Young Lincoln Statue

and Law Statue

Inside the U.S. Courthouse on Spring Street, you’ll find a marble statue of a young, shirtless Abraham Lincoln sculpted in 1941 and an accompanying statue depicting the ideal of Law.

Young Lincoln and Law

Many artists responded to a call for anonymous entries for sculptors west of the Mississippi put out by the Fine Arts Section of the U.S. Department of the Treasury in 1939 as part of the New Deal Art Program. The two statues would be put on display in the new Los Angeles Post Office and Courthouse.

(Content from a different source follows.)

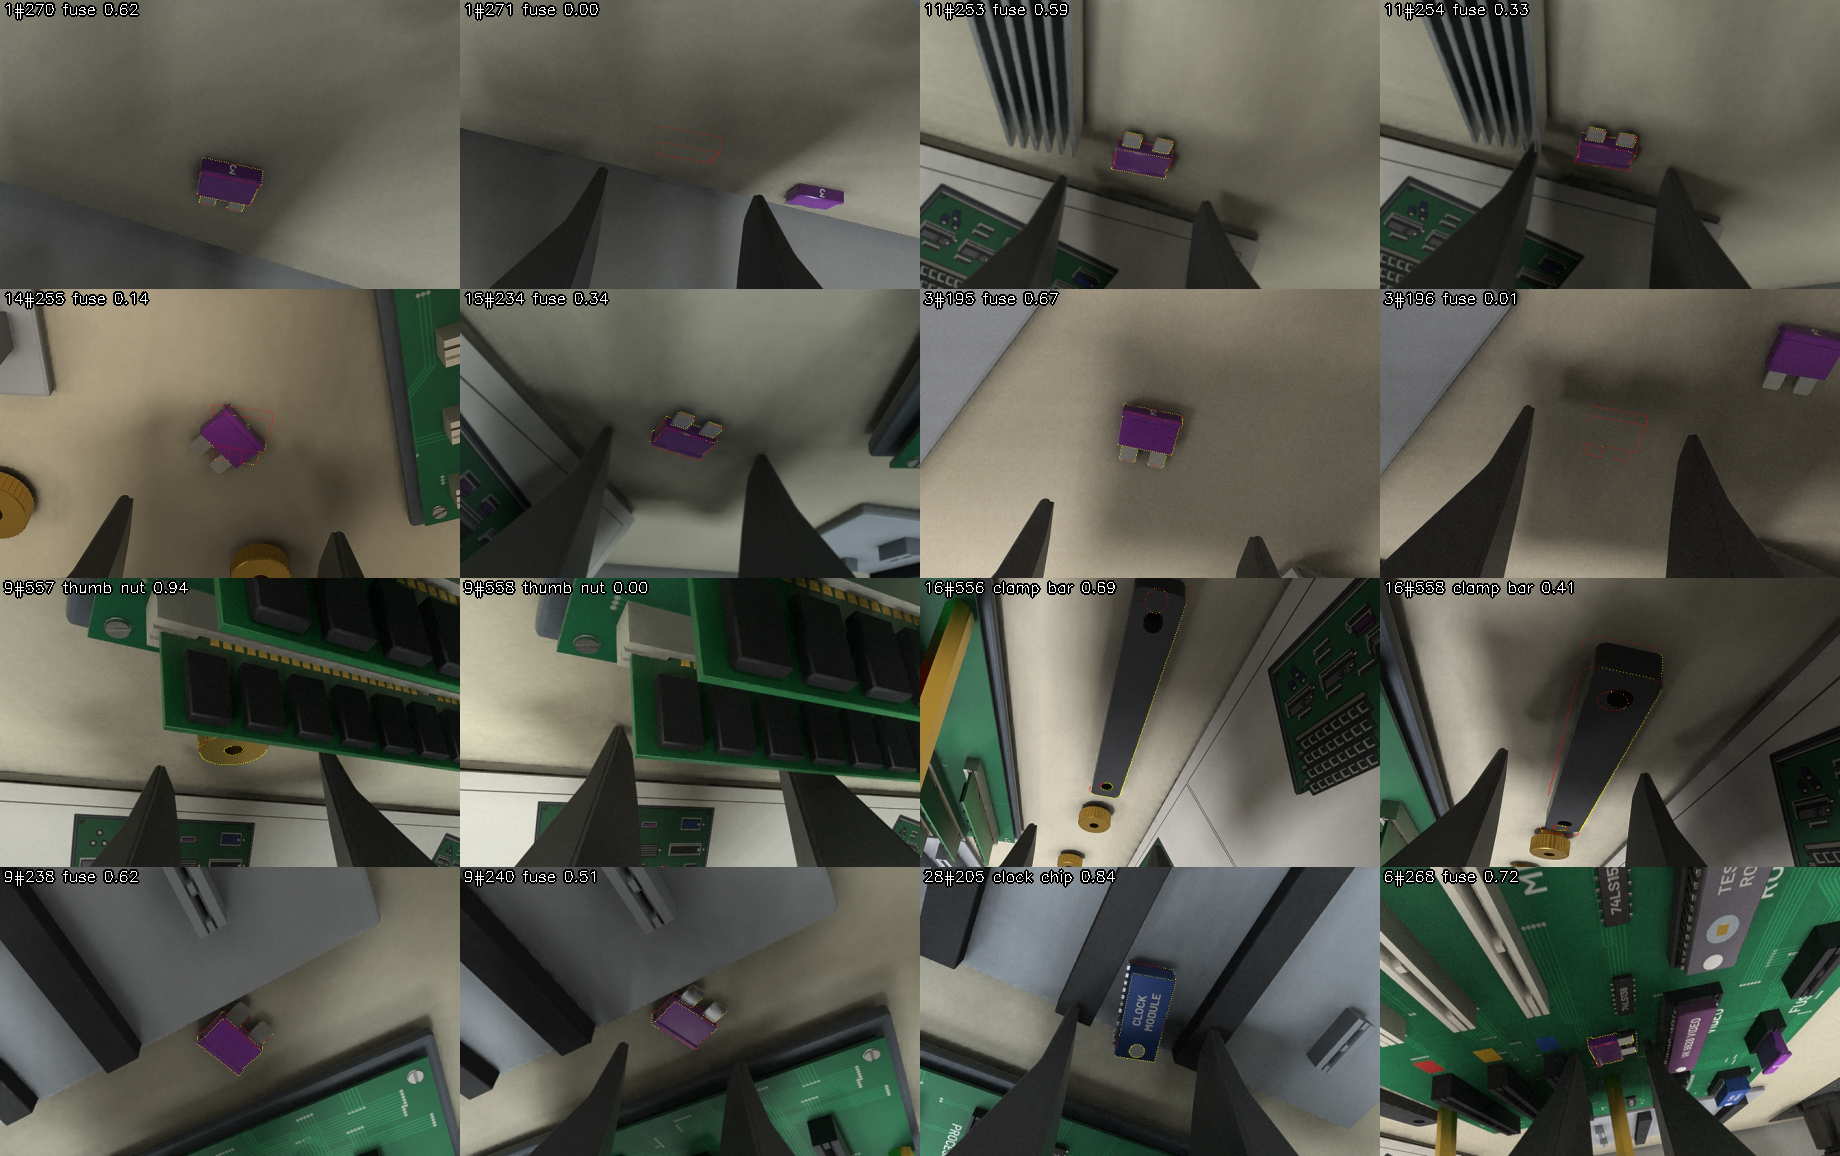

But only two sculptors made the cut — James Lee Hansen and Archibald Garner. the resulting two sculptures — Young Lincoln and Law — still rest in their original places in the building now known as the Spring Street Courthouse.

Young Lincoln Statue

Young Lincoln stands in an alcove on the northern side of the Main Street Lobby. The eight-foot-tall sculpture carved of Indiana limestone stands shirtless and barefoot with a thumb hooked over the waistband of his pants. His other hand holds a book and the statue’s eyes are cast downward as if in thought.

The Full Lincoln. Photo from the author’s collection.

Sculptor James Lee Hansen, then a student at the Los Angeles Art Center, was only 22 years old when he won the commission, and Young Lincoln was the first large-scale sculpture he ever completed.

Being a young man who was on the verge of poverty a few weeks earlier, the first thing he did after winning the $7,200 prize was go out and buy a car. The second thing he did was crash that car. The third thing he did was spend 18 days in jail. Then he finished the statue, which was installed without fanfare in March 1941.

Hansen used his own physique as a model for Young Lincoln, which was called “gangly” at the time. When asked about Abe’s lack of traditional attire, Hansen reportedly replied, “… from a sculpturing standpoint, it’s better to show the body without any clothes. That’s why I left ’em off.”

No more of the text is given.